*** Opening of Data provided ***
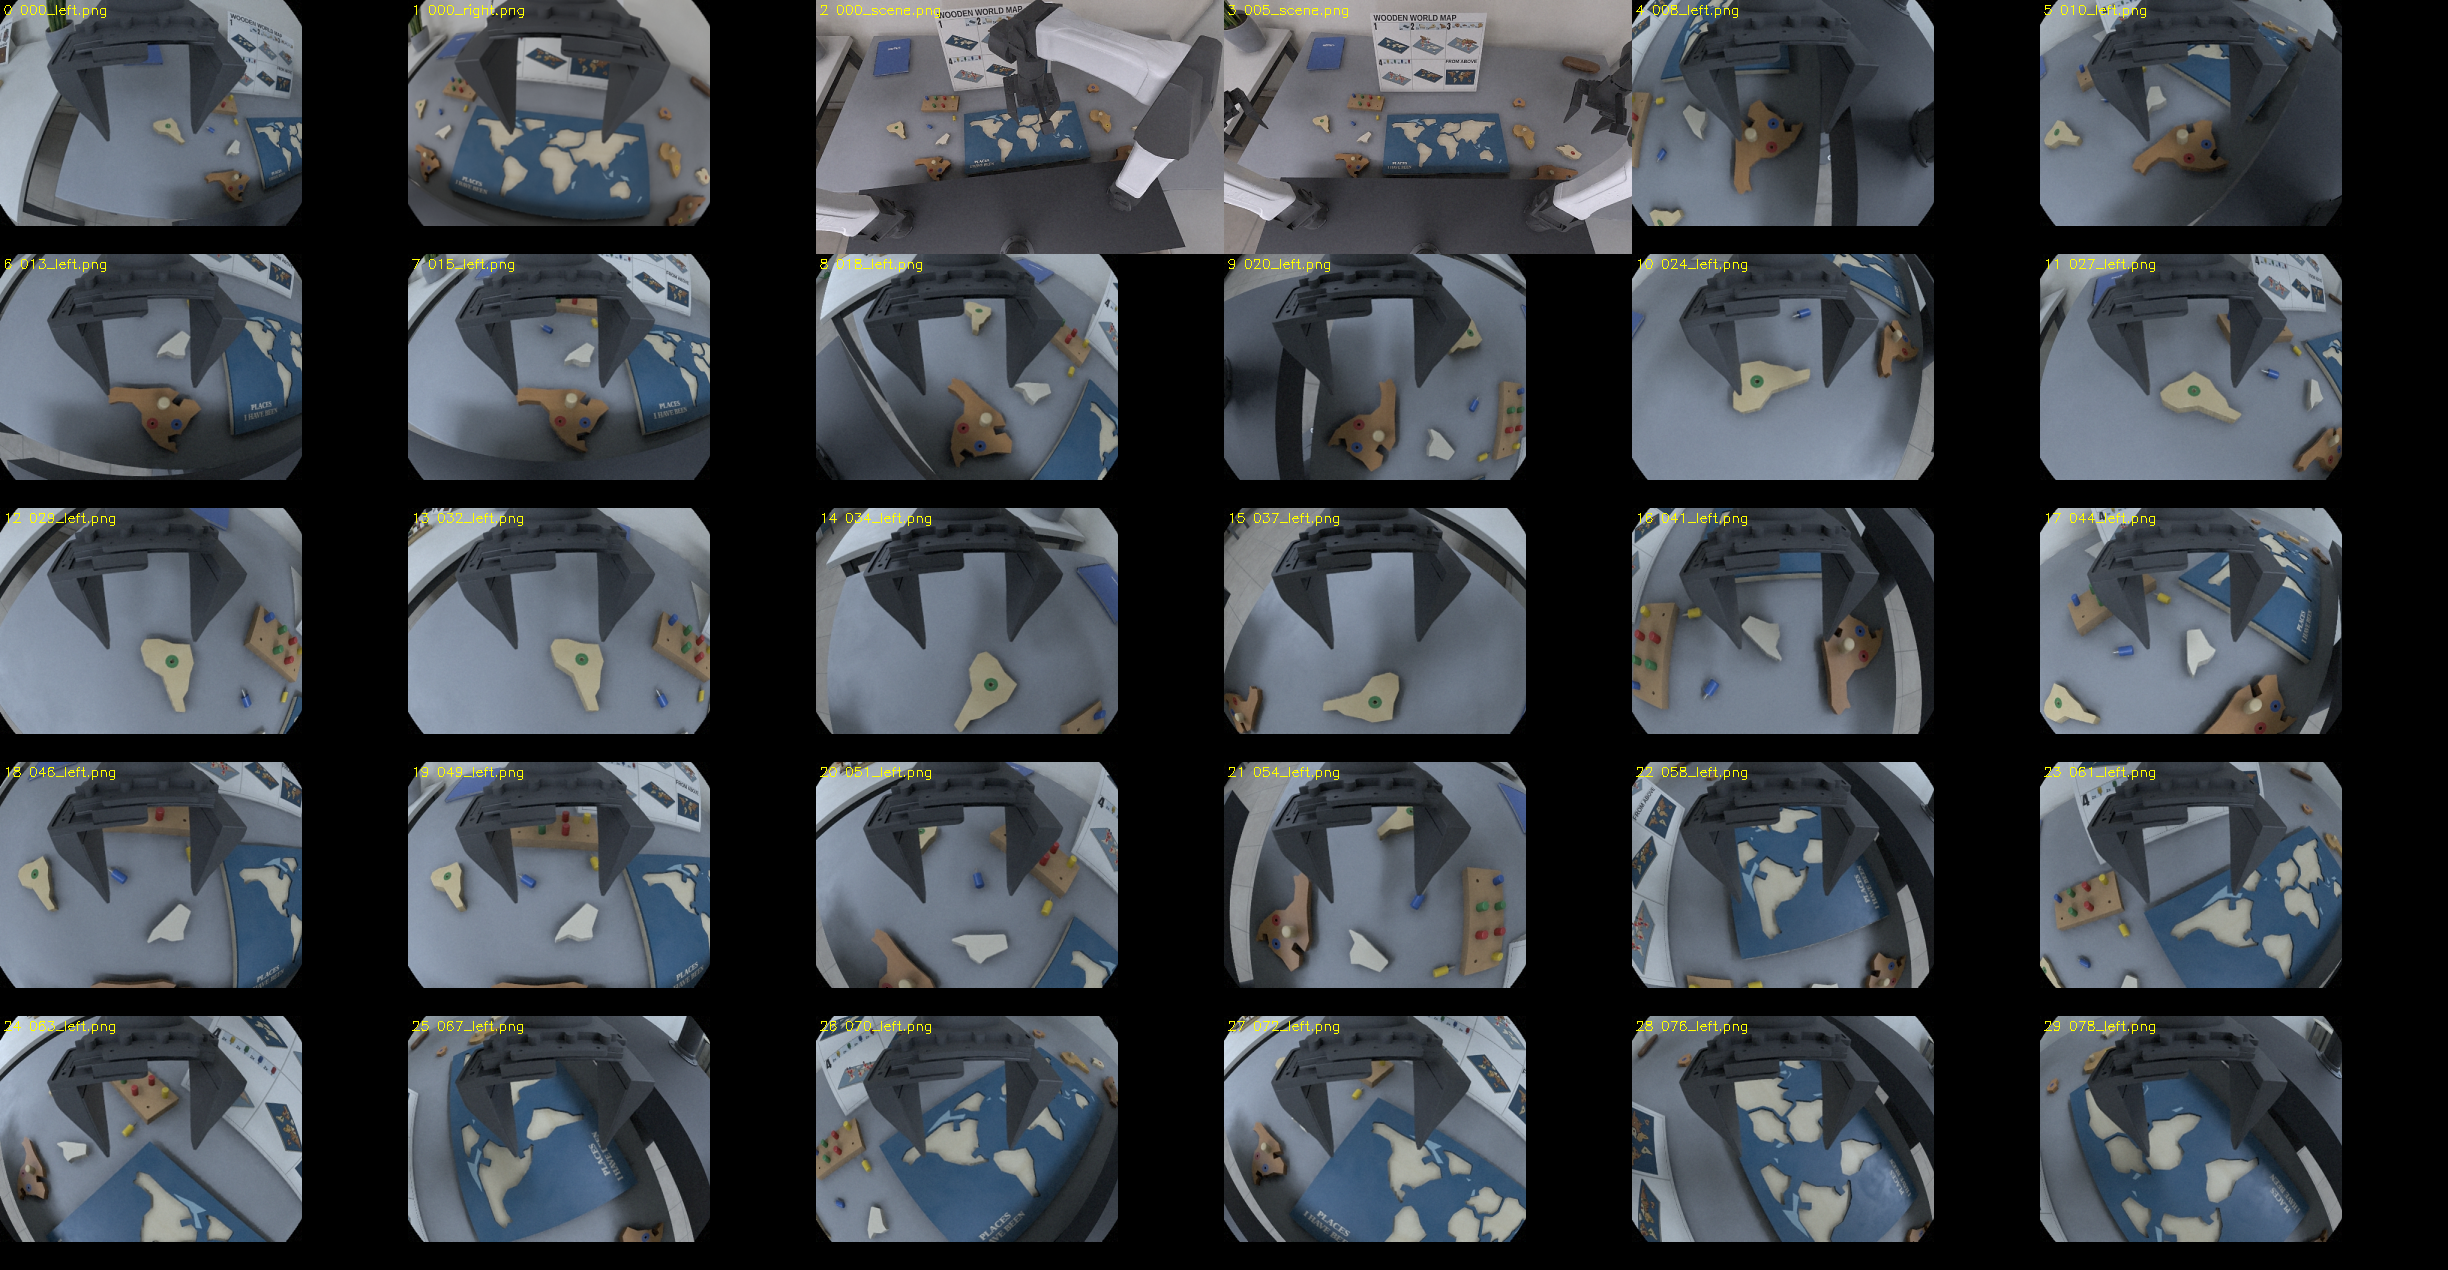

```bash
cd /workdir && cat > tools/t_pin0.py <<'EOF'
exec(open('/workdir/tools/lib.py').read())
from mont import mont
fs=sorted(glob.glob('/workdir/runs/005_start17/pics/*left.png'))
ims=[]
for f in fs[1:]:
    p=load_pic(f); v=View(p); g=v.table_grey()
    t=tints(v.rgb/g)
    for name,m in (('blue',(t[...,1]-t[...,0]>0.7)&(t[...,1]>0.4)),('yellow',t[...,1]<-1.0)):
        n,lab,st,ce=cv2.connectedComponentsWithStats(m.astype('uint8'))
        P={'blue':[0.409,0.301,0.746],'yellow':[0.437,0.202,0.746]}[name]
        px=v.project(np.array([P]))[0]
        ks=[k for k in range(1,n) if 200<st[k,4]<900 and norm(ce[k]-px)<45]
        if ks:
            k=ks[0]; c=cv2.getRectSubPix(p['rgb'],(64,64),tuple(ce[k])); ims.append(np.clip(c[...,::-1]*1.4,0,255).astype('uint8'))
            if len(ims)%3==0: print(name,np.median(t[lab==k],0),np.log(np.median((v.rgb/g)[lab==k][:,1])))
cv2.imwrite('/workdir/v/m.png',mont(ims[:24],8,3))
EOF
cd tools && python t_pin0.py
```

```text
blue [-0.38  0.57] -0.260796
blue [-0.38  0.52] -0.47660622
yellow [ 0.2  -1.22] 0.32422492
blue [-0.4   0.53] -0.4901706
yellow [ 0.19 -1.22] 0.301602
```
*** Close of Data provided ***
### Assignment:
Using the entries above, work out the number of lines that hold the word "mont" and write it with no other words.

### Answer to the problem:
2